Aruna membuka pintu setelah kuketuk dua kali. “Gam? Rapi banget, mau kemana?” Matanya menyusuriku dari atas ke bawah, naik lagi. Senyum tipis menghiasi wajahnya yang kini terlihat lebih bulat sebab rambutnya terikat. Dan, astaga, beberapa helai rambut yang lolos dari ikatannya itu jatuh di sekitar leher, membuatnya terlihat semakin memikat. 

“Kita keluar, yuk! Makan.” Tanpa tahu malu, kuajak dia denga pede.

“Keluar? Makan? Mendadak banget!” Jawaban Aruna, beserta rautnya itu, berhasil membuat kepercayaan diriku merosot. Aku diam, sebab menanggung terkejut dan malu bersamaan.

“Tapi kamu udah rapi begini, ya?” sambungnya lagi, dengan ekspresi usil pula.

Aku spontan tertawa. Aku ketahuan, dan tidak ada celah untuk menyembunyikannya lagi. “Hehehe. Iya, nih ….”

“Kamu laper banget emang?” tanya Aruna lagi.

“Gini, deh. Kita bisa jalan-jalan dulu, ntar pas kamu mulai laper, kita makan.”

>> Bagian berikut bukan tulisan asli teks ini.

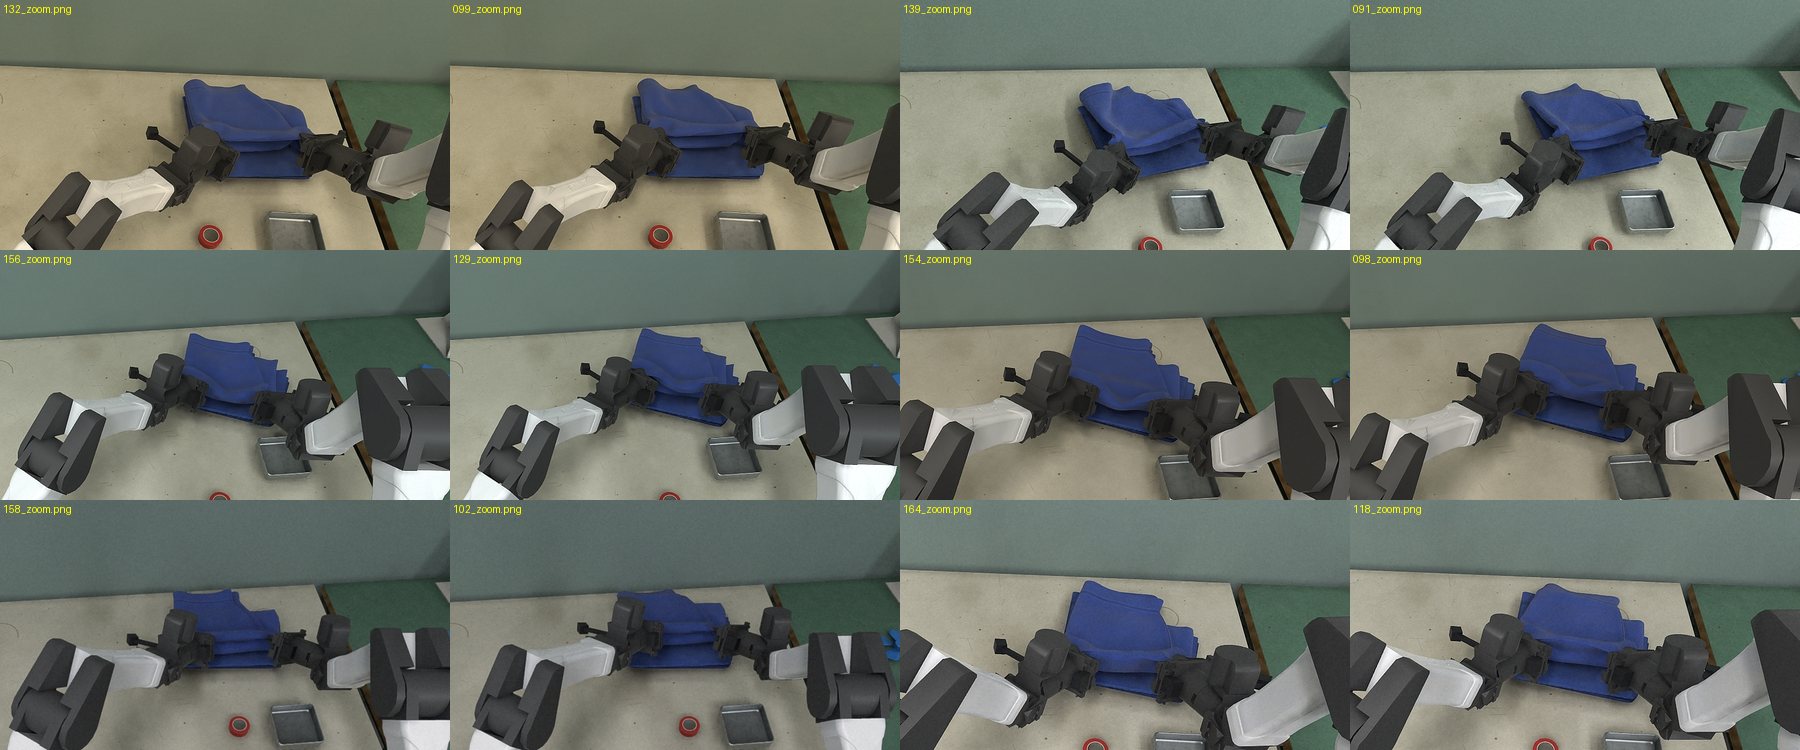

Aruna tidak menjawab, dia membuka pintu kamarnya lebih lebar dengan keengganan, memperlihatkan kertas-kertas dan buku-buku di sekitar laptop yang menyala di lantai. Kemudian dia menatapku dengan senyuman yang kuartikan: aku sibuk sekarang.

“Oohh.” Aku mengangguk dan memahami situasi Aruna yang juga sedang berada di tahun-tahun terakhir kuliahnya. 

Aku diam.

Aruna juga diam saja.

Kami berdua seperti berusaha keras untuk menemukan kata-kata selanjutnya. 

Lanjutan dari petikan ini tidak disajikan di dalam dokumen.